あなたと私を結ぶ運命の青い糸 ~コミュ障令嬢は嫁ぎ先で言語教師に任命される~

松ノ木るな🌺おひとりさま~ピッコマ連載中

プロローグ

『君が欲しい!』


 出し抜けに私をベッドに押し倒し、彼は強い語気で言い放った。


 月白のシーツに散らばる花ぶさが甘い香りを放ち、私たちふたりをそっと包む。


────こんな真下かくどから見ても綺麗な人……その髪のツヤ、手を伸ばしたら掴める星くずみたい。


『君に拒否権は多分ない』


 た、多分?


『あげたいところだがあげられない!』

『は、はい』


 見惚れている場合じゃない。


 大丈夫、この状態で拒否権発動できるとは思わない。


 今宵、彼と私の交差した世界線においてたった一度きりの、記念すべき夜。

 俗に言う、「新婚初夜」だ。


 私は祖国で政治利用に価値を見出された娘。

 嫁ぎ先のここでは、隣国からの花嫁、という名の人質。


 この方の機嫌を損ねるような真似はできない。

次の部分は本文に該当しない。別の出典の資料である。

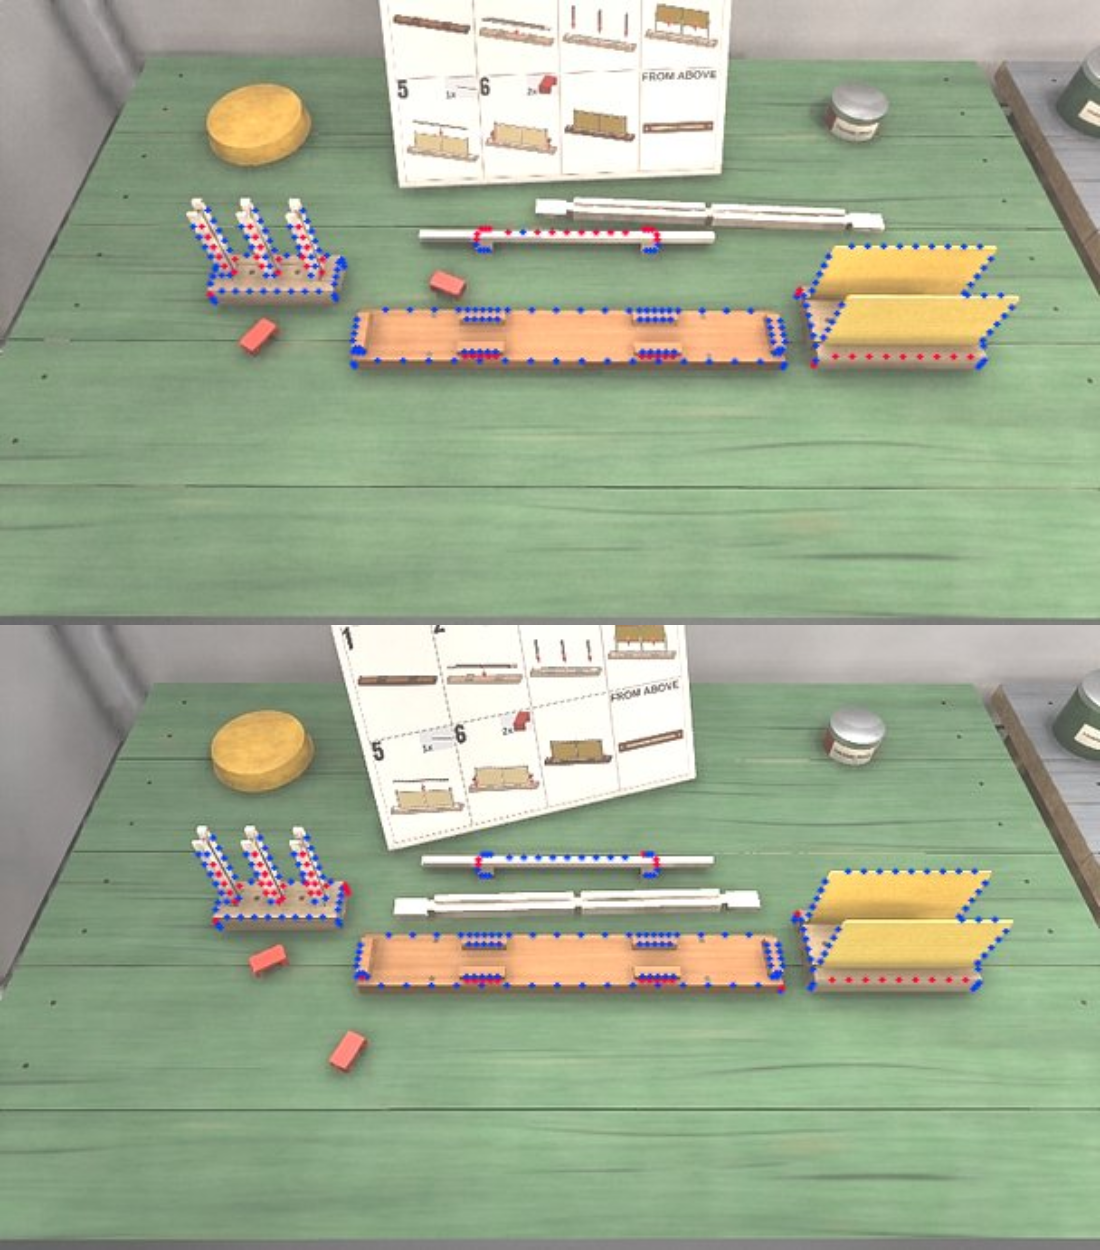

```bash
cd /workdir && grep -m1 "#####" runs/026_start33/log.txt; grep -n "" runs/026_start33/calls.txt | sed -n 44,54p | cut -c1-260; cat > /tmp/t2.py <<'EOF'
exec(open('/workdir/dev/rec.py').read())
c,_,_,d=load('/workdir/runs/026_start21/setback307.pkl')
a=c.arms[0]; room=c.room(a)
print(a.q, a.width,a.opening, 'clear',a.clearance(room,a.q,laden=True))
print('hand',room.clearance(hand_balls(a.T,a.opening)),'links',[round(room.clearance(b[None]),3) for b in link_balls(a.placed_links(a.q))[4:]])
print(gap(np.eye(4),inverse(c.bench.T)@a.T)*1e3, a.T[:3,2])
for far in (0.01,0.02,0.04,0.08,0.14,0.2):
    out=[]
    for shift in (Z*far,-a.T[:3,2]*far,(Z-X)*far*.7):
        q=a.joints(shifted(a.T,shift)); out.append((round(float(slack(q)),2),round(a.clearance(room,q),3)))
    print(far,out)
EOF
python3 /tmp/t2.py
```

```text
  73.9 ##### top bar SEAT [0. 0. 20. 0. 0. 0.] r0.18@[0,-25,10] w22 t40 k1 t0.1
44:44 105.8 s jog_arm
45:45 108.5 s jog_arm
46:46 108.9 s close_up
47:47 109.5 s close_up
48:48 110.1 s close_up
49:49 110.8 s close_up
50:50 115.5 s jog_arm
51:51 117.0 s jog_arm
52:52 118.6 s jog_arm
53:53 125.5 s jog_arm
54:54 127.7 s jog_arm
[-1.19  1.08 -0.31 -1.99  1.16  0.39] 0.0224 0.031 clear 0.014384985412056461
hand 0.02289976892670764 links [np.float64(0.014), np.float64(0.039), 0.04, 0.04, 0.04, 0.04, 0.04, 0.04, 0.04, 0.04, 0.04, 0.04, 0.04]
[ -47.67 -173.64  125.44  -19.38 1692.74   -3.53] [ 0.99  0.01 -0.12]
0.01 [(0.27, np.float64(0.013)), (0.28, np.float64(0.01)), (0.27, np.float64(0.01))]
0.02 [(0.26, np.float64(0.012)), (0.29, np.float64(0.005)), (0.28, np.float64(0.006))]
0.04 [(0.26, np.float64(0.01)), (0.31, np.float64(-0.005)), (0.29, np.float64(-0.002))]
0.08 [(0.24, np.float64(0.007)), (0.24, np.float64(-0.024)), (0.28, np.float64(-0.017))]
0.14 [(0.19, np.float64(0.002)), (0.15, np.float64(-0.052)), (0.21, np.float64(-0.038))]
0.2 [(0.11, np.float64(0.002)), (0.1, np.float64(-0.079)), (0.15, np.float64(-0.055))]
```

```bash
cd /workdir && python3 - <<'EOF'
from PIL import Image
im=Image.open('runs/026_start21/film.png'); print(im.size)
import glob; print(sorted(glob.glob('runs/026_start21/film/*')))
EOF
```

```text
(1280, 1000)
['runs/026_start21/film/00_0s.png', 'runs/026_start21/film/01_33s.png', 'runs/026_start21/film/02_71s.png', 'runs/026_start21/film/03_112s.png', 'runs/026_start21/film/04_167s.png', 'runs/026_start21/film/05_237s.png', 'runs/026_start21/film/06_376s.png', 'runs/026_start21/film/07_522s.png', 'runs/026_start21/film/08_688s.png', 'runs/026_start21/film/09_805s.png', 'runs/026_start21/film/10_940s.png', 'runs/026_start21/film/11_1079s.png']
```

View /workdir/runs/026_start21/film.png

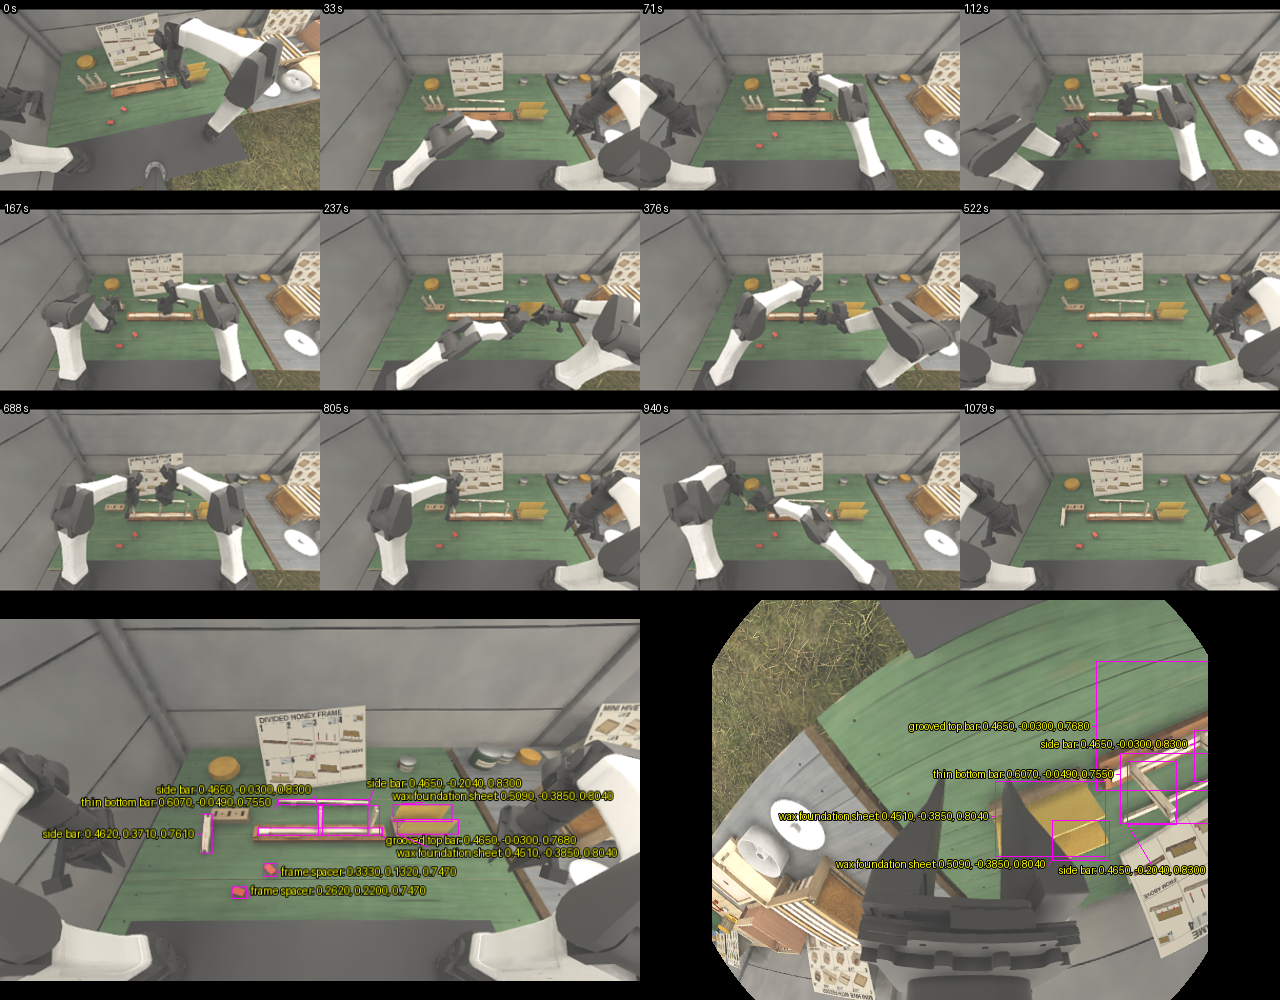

何が起ころうとも、粛々と受け入れるつもり。


 この一夜を失敗するわけにいかないのだから。


 だけど……ちょっと……


 真上からの威圧力がすごい!


 がばっ! と上に乗り込んでこられて、ベッドの天蓋が見えない。


 視界がひとりの男性で埋まって……これがまた、すさまじく美しい。こんな綺麗な殿方、生まれて初めてお会いした。絹糸さながらの銀髪が、キラキラ煌めいて天の河の流れのよう。


 緻密に計算してつくられた、彫刻にも引けを取らないお顔立ちに。

 凛々しく猛々しい体つき。

 まさか神話に出てくる白銀の、狼の化身かしら。


 なのに瞳は優しげなお色。透明感あふれるスカイブルーの瞳に私が映って……私も空色の世界に溶けていく。


 ぎゅっとシーツを掴んだこの指が、だんだん緩んでしまう。もしかしてこの美しい幻獣に力を吸い取られてる?


 もう逃げられない。


 いっさい反抗しませんから、せめて、ここで何をどうすればいいのか教えてもらえないかしら。私、初夜のお作法も習ってこなかったから……。


 こんな私でも理解できるように、明確にお伝えくだされば……


『君を王立学院中等部、国際交流科の言語文化専任教師に任命する!』


『は、はい!』


 <いっさい反抗しません>の誓いを胸に、即答した。


 え? ま、まぁ、文句なしに明確でした。


 でしたけど、教師? なんのお話ですか??





***


「スコル候。断交明けのいまだ情勢不安定な時期に、愛娘を差し出させてしまいすまないな」


 宗教画の張り巡らされた天井、連なる白亜の支柱。粛然とした空気に満ちる、エッダ宮殿は謁見の間にて。


「滅相もございません。このスコル、娘と共に、愛国ウルズの安寧に寄与できるものなら、何ら惜しむものはございません。な、ユニヴェール」


 私はできる限りの清淑さを努め、慣れないカーテシーを玉座の王太子殿下に向かい行った。


「ええ」

 王太子より直々にお声掛けをいただける。こんな私には身に余る栄誉だろう。


「私は社交経験の乏しい若輩者ですが、頂いたお役目に全霊を尽くす所存にございます」


 挨拶、挙動、時間ギリギリまで練習してきたけど、これで大丈夫かしら……。